Flight diverted twice, lands after 30 hours
Passengers disembarked and spent the night in New Hampshire, and then boarded another flight bound for JFK on Tuesday morning.
If you thought the problems in this 30-hour flight were now over, you’d be wrong.
Delta flight no. 944, carrying 159 passengers, departed Punta Cana 3:15 p.m. local time Monday and was set to land at JFK at about 6:15 p.m. local time, about four hours later.
“It was snowing and cold, and everybody was exhausted and cranky after waiting on the plane for two hours”, passenger Corie Buonanno of Tarrytown, told NBC 4 NY.
First, there was a diversion. The plane and its intrepid passengers once again made for JFK on Tuesday only to encounter 60mph winds.
Delta said customs agents arrived from Portland, Maine, to process the passengers, and that customers were accommodated overnight in local hotels. That flight was not blessed, either.
Wind and turbulence threw the plane off course yet again, and the pilot was forced to divert to Boston. Which I’ve never seen before, besides in a movie’. One flyer described as so turbulent it “felt the plane was going to break in half”; another, like “a blender”. By the time the flight finally made it to its destination Tuesday night, only the heartiest 90 of the original 160 or so passengers were on it.
“There were a lot of people getting sick, several people needed oxygen”, Maribel Reyes told NBC.
A Delta plane had a rather lengthy setback.
“We really decided that we didn’t want to get on another airplane so we booked some train tickets”, Karasek told WMUR-TV, adding that she took an Amtrak train home to New York City. A full day later, the passengers finally staggered through the doors of JFK.
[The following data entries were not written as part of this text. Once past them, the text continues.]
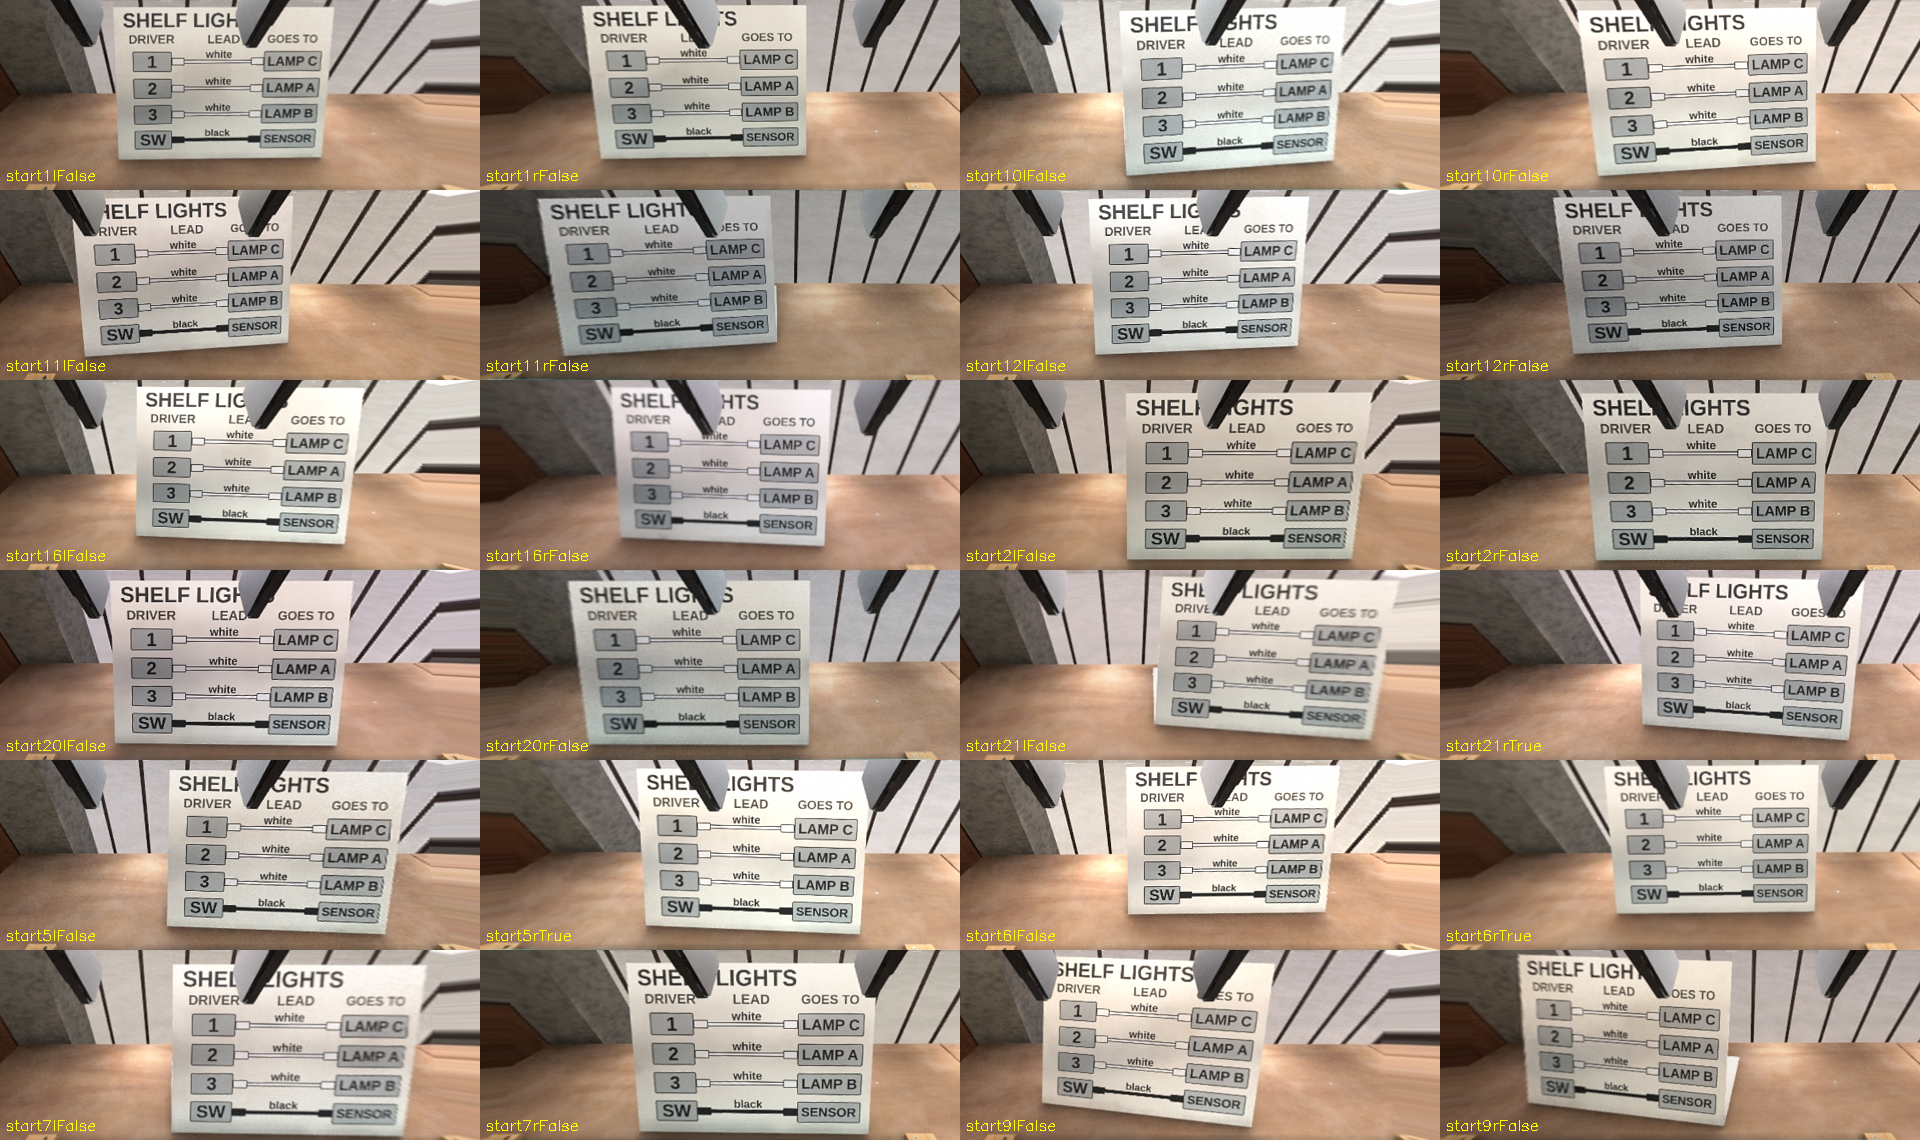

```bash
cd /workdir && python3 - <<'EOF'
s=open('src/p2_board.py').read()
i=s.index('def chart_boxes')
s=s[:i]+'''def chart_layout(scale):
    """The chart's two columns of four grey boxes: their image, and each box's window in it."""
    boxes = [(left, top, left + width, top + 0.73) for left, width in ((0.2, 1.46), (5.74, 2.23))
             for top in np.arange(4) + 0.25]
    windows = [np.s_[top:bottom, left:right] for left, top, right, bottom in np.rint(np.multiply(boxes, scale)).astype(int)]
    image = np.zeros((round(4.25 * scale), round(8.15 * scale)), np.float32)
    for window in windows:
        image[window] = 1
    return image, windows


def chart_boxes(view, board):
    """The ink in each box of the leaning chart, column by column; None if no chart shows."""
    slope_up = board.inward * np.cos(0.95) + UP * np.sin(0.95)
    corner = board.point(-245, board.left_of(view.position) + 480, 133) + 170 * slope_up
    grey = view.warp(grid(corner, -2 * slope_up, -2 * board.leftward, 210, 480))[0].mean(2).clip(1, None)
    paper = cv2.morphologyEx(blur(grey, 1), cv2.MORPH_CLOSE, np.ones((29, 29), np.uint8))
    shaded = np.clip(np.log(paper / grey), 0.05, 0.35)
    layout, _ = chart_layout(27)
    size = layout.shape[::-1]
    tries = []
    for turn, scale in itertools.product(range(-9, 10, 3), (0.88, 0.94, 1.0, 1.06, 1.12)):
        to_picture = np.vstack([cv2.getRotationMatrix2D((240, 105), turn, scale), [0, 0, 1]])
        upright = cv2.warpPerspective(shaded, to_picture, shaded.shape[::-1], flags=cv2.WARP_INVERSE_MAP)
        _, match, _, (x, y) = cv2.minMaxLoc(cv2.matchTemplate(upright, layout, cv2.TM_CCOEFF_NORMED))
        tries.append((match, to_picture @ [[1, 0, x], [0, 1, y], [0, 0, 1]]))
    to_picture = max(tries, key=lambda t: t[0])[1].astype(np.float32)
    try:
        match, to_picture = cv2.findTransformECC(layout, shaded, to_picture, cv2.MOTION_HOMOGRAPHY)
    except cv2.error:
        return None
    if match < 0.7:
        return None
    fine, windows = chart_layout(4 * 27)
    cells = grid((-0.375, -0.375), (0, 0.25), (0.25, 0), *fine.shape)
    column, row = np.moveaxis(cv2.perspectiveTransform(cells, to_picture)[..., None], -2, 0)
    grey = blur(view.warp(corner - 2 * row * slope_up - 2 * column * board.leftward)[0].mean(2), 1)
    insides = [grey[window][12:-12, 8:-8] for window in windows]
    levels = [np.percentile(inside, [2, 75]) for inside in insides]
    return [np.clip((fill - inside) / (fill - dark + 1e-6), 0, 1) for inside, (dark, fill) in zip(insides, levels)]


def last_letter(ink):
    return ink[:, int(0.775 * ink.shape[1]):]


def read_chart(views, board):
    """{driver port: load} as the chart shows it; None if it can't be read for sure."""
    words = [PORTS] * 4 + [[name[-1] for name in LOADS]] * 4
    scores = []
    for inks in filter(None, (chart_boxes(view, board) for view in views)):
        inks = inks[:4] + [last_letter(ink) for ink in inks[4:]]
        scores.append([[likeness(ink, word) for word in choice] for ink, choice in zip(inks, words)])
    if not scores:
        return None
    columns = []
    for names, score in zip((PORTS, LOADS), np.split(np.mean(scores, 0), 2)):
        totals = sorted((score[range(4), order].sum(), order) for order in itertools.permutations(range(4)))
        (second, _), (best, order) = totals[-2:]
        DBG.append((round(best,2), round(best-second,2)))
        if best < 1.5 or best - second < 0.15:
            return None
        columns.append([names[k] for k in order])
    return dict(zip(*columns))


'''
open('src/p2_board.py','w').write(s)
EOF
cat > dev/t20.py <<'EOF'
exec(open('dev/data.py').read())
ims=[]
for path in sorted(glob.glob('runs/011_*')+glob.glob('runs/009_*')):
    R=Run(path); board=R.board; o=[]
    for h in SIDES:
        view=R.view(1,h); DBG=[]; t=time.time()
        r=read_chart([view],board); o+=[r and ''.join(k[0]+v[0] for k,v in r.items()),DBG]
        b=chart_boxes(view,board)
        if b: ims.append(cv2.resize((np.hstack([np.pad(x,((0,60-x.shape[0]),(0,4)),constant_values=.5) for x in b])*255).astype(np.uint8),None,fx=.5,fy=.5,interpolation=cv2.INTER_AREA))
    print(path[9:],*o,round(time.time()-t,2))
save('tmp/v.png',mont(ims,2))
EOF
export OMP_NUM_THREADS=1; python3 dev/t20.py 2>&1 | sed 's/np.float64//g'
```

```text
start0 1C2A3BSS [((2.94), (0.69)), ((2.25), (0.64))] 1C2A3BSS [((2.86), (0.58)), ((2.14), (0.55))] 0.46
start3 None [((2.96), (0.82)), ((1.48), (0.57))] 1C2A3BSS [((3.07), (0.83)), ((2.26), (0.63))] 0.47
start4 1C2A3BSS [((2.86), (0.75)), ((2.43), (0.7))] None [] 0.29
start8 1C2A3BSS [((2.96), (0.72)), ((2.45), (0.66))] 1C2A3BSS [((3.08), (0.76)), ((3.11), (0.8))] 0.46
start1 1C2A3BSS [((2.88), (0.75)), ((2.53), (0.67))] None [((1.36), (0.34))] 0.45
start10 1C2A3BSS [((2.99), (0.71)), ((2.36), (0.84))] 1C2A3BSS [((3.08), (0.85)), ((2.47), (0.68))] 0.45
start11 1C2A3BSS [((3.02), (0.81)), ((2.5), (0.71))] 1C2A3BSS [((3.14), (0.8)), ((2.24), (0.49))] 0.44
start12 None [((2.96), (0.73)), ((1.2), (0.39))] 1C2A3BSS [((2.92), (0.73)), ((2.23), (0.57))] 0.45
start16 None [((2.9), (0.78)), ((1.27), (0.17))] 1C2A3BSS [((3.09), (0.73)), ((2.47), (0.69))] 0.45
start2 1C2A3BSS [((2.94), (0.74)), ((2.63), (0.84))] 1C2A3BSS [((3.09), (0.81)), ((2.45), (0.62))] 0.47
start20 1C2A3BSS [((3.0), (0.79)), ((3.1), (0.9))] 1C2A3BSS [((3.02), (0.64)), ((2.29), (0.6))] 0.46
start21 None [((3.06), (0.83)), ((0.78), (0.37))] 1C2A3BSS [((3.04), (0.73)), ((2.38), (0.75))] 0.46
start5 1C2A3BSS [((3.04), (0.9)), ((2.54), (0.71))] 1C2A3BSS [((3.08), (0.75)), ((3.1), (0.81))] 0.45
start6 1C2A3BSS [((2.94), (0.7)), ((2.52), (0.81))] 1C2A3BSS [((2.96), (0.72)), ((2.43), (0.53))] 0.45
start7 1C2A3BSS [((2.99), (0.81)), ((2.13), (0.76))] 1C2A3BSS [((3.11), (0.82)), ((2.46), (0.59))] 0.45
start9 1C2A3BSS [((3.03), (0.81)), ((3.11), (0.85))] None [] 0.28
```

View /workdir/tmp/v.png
So Karasek and her travel companions found a hotel on their own and received a “sorry” email from Delta at 1 a.m. At 8 a.m., they learned they’d depart – hopefully for NYC – in two hours.
The flight diversions were indeed due to bad weather, as Delta spokesperson Michael Thomas told HuffPost.
Despite the 30-hour nightmare, the traveler is only bitter about the airline’s customer service, but is putting the experience in perspective.